Some spells definitely were overpowered in 3.0, mostly Bull's Strength, Cat's Grace, Endurance, Harm, Haste, Polymorph Other, Polymorph Self (pre-errata), True Resurrection (still is, it's just ridiculous that this spell has no XP cost or any notable cost (5k gp is peanuts at that level)), ... There are more in the sourcebooks (like Kiss of the Vampire in MoF, or Miasma in MotW (pre-errata). ;) Blindsight in MoF is also pretty tough, the SS version is much better!).

Bye
Thanee
 

Well said!

Thankfully the player in my group who likes to build PC's with a high Smackdown factor rarely repeats himself and values roleplaying highly. So he'll make a rather potent PC (especially considering my approval of free reign of the Mongoose Publishing books) who'll have a nice background, concept, and rarely be buff in the same way a previous character was.

Granted were I to have PC's who did the same thing over and over I wouldn't necessarily switch to 3.5 to have weaker versions of the spells. I'd likely be forced to find a new group :P Still, never really found any of the spells too powerful. I mean spells got powerful but they were at a level where that power was perfectly acceptable.
 

A 95% chance to kill just about anyone (except the few with a high spell resistance or insane (not merely high) touch AC) at 11th level is acceptable power? ;)

Anyways, if the players aren't really overdoing it, things really aren't that bad with 3.0 as you said, especially if their powerful PC's also have good backgrounds and all the things around the actual numbers that make the game fun.

Bye
Thanee
 

The Polymorph spells I can almost agree with.
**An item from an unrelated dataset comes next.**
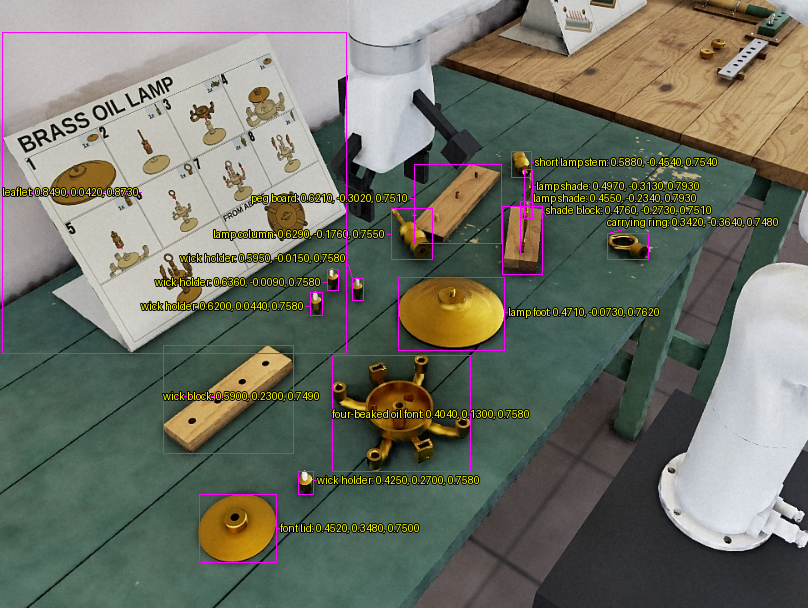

However the ability enhancing spells I never considered too powerful. One of the few clerical spells handy even in higher levels. Still had the chance to get a simple +1 bonus to whatever stat bonus your spell was for or a max of a +3 bonus if your stat was an odd number. Not too much of a big thing for a 3rd level character. Never over balanced any games I've ran. Not to mention the players enemies had access to the same spells. Never put the players above another. Even with the ability enhancing spells the fighter will likely top the cleric, and should the cleric top the fighter in raw combat bonuses it's usually at the cost of numerous such spells. Duration means they are actually useful for more than one combat.

Harm was never a problem either, at about 11th level you have enemies that can kill you, or petrify you or what not with but a mere gaze (i.e. the Bodack and the Medusa, CR 8 and CR7 creatures respectively in 3.0) so a touch attack to bring and enemy to 1d4 hp seems an allright trade off to me. They'd only be able to use it on one creature per spell cast so while it might make the climactic battle with the boss a little anticlamactic oh well. I'd say if anything simply adjust the die, nervous about the enemy being reduced to 4 or less HP? make a home rule that it's a d6 or d8 or even a d10.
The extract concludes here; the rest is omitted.